Pemerintah percaya diri mempropagandakan gagasan demokrasi ke belahan dunia
lain dan menjadikannya tolok ukur kebijakan luar negeri.
Keruntuhan totalitarianisme
di Blok Timur dirayakan sebagai tamatnya dialektika sejarah dan kejayaan
demokrasi. Namun, rakyat di Barat justru dengan sadar tidak memakai hak
pilihnya dalam pemilu dan persentase golput terbilang tinggi. Rakyat sadar
bahwa politisi mereka akhirnya lebih memilih agenda partai daripada
memperjuangkan kesejahteraan rakyat yang sesungguhnya. Paradoks demokrasi
juga tecermin dalam Pilkada DKI Jakarta putaran pertama belum lama berlalu.

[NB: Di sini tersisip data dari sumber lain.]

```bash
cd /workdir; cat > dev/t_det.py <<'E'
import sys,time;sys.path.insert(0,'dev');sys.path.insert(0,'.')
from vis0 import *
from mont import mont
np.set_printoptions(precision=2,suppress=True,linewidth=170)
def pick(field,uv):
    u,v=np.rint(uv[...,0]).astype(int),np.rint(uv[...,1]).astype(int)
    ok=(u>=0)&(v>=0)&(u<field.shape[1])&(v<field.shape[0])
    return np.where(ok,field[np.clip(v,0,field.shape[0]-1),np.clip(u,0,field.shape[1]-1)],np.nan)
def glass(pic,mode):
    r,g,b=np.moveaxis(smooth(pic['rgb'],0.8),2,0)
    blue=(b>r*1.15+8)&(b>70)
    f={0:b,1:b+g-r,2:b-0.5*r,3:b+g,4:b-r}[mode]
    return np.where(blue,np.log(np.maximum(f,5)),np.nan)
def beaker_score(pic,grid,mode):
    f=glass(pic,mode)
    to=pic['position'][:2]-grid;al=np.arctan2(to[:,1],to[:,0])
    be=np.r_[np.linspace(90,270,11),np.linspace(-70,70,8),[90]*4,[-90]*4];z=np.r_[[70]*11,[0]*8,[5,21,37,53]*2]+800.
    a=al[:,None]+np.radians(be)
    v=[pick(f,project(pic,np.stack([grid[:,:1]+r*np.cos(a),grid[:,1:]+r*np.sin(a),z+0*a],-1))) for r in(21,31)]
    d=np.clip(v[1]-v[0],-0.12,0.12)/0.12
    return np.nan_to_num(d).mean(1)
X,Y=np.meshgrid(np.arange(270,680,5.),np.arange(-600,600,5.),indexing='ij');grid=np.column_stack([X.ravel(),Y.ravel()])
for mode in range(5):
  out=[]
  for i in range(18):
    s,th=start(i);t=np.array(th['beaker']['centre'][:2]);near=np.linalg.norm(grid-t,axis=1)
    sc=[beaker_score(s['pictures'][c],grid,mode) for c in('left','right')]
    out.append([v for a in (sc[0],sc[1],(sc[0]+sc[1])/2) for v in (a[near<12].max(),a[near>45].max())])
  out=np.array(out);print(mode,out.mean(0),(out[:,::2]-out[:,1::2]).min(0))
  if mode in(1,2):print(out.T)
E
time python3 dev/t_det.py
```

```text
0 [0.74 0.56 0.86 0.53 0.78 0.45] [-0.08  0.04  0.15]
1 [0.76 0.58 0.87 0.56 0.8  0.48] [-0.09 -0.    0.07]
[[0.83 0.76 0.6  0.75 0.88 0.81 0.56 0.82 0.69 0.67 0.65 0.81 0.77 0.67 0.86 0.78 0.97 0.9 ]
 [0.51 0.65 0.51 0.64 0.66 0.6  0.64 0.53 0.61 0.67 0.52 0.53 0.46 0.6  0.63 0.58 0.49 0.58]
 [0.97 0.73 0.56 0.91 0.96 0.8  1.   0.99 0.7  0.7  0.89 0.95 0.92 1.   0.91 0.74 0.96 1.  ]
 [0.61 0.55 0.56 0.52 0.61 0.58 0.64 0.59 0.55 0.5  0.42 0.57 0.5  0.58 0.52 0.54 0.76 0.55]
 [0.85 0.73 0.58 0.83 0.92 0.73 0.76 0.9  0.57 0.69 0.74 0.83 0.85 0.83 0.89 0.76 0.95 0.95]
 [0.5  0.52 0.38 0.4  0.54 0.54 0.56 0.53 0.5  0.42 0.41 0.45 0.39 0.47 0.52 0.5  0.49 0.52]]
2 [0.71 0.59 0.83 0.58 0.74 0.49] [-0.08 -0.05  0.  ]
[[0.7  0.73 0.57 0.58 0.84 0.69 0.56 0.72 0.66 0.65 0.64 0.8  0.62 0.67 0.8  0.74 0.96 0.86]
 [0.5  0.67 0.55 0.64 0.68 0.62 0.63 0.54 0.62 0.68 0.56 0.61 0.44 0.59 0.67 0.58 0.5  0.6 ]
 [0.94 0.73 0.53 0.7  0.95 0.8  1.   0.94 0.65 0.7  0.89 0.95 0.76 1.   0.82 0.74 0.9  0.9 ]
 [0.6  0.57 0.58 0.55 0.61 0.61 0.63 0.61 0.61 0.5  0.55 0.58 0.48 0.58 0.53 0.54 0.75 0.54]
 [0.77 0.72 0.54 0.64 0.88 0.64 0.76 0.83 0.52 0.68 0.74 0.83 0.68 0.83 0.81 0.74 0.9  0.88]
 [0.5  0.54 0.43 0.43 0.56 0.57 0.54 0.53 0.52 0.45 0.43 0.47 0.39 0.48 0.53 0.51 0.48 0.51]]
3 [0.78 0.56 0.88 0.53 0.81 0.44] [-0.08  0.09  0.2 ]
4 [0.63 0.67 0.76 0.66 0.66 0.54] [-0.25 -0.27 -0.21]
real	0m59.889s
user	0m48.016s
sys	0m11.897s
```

Partisipasi warga dalam memilih ternyata tidak lebih baik daripada Pilkada
2007, meski calon pasangan meningkat tiga kali lipat.
Sekitar 2,3 juta (34
persen) warga Jakarta, mayoritas kelas bawah, menjadi golput dan persentase
ini jauh mengungguli perolehan suara pemenang pilkada putaran pertama.
Tingginya angka golput,
selain karena kisruh daftar pemilih tetap, juga karena apatisme warga bahwa
siapa saja yang menjadi gubernur Jakarta akan sama saja.
Butuh Pemimpin
Pujian dari Barat selama
ini bahwa Indonesia sukses berdemokrasi dalam kenyataannya barulah gelembung
demokrasi. Proses demokrasi belum berbanding lurus dengan kepemimpinan yang
mengantar rakyat meraih cita-cita adil sejahtera. Pemimpin terpilih nyatanya
hanyut dalam nikmat kekuasaan, sementara rakyat dibiarkan berjuang sendiri
untuk sintas. Yang lemah secara ekonomi atau politik selalu menanggung
penderitaan karena negara abai.
Pemimpin tak tegas
mengarahkan ke mana rakyat harus bergerak. Proses demokrasi dibiarkan
bergerak ke mana saja sesuai dengan tarikan kepentingan yang lebih kuat,
apakah itu kekuatan kapitalisme ataupun massa primordial. Pemimpin diam saja
saat minoritas lemah mengalami tekanan dan kekerasan. Pemimpin tutup mata
dengan praktik birokrasi yang merugikan rakyat. Pemimpin hanya mengimbau saat
rakyat sudah menjadi korban birokrasi yang tak kompeten.
Itulah demokrasi tanpa
happy ending, tanpa kehadiran pemimpin demokratis yang berintegritas dan
memperjuangkan apa yang terbaik bagi demos
(rakyat). Pemimpin terobsesi kekuasaan (kratein). Sejatinya, demokrasi memerlukan pemimpin. Tanpa
pemimpin, khaoslah yang terjadi.
Meski terpilih oleh suara
mayoritas, esensi demokrasi bukan mayoritas melainkan respek atas
kemanusiaan. Dalam sejarah, demokrasi muncul sebagai penolakan terhadap
otoritarianisme penguasa (minoritas) yang memerintah rakyat (mayoritas)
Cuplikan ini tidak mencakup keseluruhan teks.